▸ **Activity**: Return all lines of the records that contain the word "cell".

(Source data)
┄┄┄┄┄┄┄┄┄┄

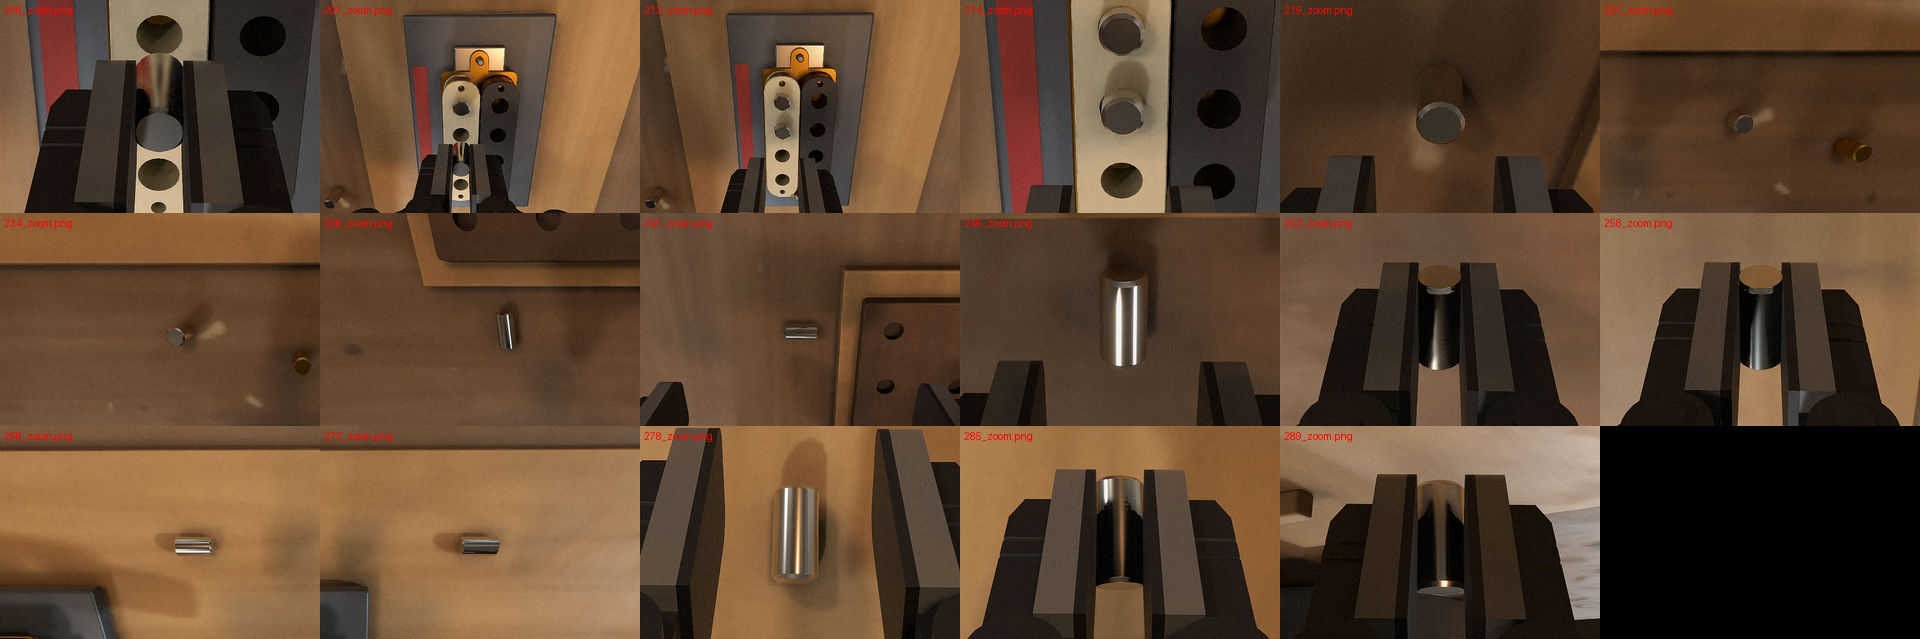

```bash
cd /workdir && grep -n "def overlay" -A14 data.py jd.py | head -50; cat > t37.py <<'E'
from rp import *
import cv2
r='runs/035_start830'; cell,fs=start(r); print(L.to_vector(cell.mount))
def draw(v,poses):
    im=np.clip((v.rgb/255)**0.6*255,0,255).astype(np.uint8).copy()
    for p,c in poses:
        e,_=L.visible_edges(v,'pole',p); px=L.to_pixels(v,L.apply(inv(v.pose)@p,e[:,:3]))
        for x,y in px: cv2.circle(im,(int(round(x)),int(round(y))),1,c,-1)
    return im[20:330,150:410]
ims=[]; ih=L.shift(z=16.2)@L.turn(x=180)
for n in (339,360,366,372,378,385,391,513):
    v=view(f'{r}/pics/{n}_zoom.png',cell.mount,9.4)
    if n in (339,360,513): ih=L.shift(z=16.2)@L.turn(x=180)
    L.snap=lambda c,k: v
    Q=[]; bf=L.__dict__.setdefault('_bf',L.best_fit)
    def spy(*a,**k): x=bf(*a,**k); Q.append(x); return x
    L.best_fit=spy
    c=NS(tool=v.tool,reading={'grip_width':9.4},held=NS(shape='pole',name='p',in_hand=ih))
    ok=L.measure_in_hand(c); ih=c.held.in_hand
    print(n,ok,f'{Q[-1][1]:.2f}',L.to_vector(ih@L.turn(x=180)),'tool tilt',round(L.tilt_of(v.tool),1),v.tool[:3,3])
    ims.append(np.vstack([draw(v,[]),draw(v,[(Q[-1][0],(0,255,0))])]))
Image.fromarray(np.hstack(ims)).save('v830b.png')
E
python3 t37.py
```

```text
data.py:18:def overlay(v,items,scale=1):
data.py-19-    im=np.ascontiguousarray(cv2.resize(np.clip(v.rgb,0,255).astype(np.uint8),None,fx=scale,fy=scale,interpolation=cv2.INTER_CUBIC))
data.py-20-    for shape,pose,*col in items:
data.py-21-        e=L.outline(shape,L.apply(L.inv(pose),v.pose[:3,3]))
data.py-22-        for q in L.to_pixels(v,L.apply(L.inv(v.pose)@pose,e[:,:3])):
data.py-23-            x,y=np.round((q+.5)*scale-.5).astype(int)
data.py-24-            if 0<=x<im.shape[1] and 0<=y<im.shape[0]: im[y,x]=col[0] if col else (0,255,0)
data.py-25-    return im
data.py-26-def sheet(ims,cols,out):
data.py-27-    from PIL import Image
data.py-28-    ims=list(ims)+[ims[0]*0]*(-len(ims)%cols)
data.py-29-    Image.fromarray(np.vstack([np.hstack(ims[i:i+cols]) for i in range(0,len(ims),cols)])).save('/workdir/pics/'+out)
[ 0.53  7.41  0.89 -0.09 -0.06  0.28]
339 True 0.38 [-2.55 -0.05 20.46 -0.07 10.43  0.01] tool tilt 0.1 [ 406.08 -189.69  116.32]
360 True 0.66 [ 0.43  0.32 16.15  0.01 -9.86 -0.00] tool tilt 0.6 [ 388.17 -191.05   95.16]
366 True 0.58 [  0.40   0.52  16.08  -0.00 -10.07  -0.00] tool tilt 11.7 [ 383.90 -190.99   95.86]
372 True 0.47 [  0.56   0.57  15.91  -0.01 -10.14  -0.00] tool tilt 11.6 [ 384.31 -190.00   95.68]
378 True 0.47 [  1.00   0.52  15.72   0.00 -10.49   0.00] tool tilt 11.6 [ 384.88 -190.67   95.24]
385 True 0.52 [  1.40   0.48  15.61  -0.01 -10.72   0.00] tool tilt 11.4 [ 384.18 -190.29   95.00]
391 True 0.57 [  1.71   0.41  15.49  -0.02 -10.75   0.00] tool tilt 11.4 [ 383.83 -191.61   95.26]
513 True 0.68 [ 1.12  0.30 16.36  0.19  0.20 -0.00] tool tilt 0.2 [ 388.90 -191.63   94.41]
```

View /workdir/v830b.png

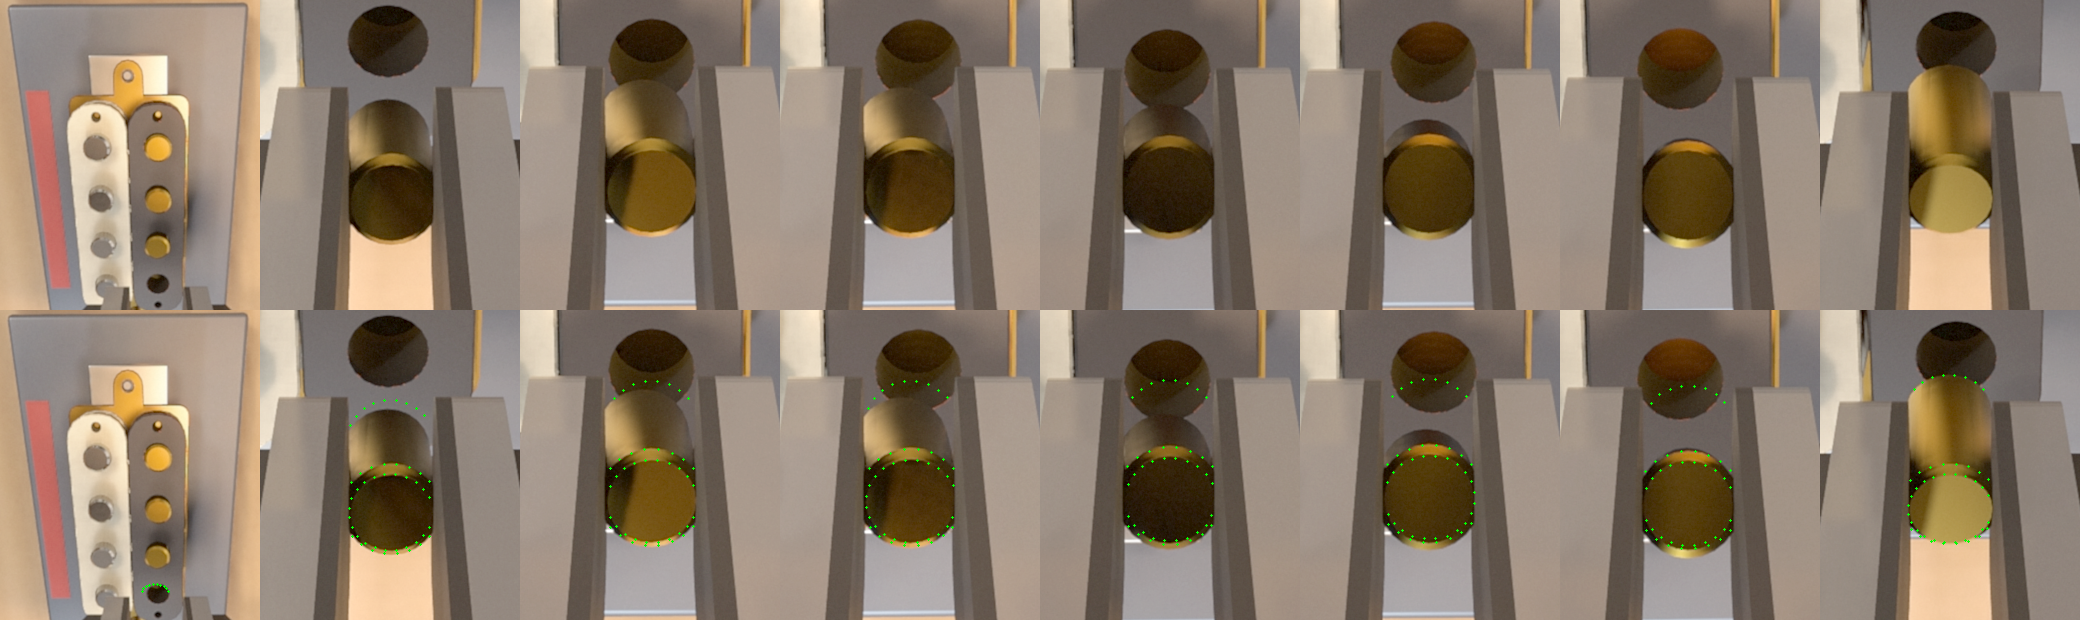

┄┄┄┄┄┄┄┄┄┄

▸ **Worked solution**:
r='runs/035_start830'; cell,fs=start(r); print(L.to_vector(cell.mount))
    v=view(f'{r}/pics/{n}_zoom.png',cell.mount,9.4)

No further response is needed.